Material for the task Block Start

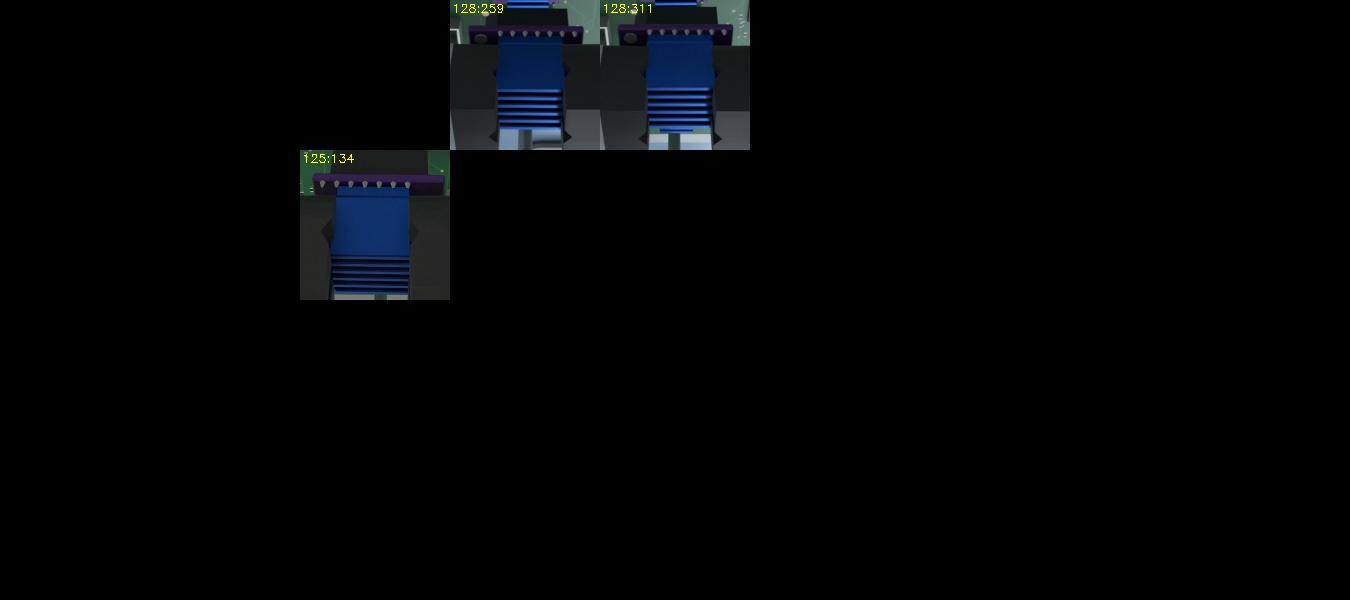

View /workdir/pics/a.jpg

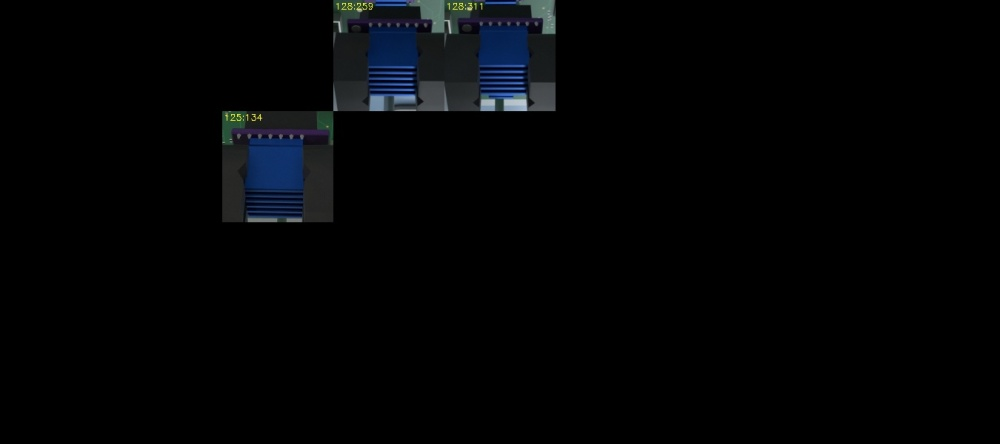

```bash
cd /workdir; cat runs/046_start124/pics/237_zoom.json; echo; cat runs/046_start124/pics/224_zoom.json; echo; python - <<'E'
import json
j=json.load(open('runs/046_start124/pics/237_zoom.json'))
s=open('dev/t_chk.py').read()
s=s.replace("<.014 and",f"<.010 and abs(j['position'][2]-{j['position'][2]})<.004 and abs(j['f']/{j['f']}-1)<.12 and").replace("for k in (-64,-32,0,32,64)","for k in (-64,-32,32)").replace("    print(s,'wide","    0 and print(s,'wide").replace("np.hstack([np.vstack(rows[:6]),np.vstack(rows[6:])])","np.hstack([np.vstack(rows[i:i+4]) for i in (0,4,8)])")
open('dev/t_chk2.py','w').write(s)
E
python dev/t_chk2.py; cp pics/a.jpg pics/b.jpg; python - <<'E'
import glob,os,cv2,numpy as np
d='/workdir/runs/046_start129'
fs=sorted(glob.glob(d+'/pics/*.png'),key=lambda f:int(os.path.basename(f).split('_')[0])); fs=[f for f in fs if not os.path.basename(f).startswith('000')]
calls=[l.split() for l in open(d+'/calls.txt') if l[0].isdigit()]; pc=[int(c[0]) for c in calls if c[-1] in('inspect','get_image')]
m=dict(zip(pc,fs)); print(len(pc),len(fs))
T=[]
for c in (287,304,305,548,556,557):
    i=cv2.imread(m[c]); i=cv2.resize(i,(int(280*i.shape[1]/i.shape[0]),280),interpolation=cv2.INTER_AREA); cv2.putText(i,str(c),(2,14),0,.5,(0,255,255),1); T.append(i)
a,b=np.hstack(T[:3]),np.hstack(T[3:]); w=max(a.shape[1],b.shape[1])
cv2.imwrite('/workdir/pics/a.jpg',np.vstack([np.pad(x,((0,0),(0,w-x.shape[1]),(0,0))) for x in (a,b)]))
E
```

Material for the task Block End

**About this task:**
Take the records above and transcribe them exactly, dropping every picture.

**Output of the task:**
View /workdir/pics/a.jpg


```bash
cd /workdir; cat runs/046_start124/pics/237_zoom.json; echo; cat runs/046_start124/pics/224_zoom.json; echo; python - <<'E'
import json
j=json.load(open('runs/046_start124/pics/237_zoom.json'))
s=open('dev/t_chk.py').read()
s=s.replace("<.014 and",f"<.010 and abs(j['position'][2]-{j['position'][2]})<.004 and abs(j['f']/{j['f']}-1)<.12 and").replace("for k in (-64,-32,0,32,64)","for k in (-64,-32,32)").replace("    print(s,'wide","    0 and print(s,'wide").replace("np.hstack([np.vstack(rows[:6]),np.vstack(rows[6:])])","np.hstack([np.vstack(rows[i:i+4]) for i in (0,4,8)])")
open('dev/t_chk2.py','w').write(s)
E
python dev/t_chk2.py; cp pics/a.jpg pics/b.jpg; python - <<'E'
import glob,os,cv2,numpy as np
d='/workdir/runs/046_start129'
fs=sorted(glob.glob(d+'/pics/*.png'),key=lambda f:int(os.path.basename(f).split('_')[0])); fs=[f for f in fs if not os.path.basename(f).startswith('000')]
calls=[l.split() for l in open(d+'/calls.txt') if l[0].isdigit()]; pc=[int(c[0]) for c in calls if c[-1] in('inspect','get_image')]
m=dict(zip(pc,fs)); print(len(pc),len(fs))
T=[]
for c in (287,304,305,548,556,557):
    i=cv2.imread(m[c]); i=cv2.resize(i,(int(280*i.shape[1]/i.shape[0]),280),interpolation=cv2.INTER_AREA); cv2.putText(i,str(c),(2,14),0,.5,(0,255,255),1); T.append(i)
a,b=np.hstack(T[:3]),np.hstack(T[3:]); w=max(a.shape[1],b.shape[1])
cv2.imwrite('/workdir/pics/a.jpg',np.vstack([np.pad(x,((0,0),(0,w-x.shape[1]),(0,0))) for x in (a,b)]))
E
```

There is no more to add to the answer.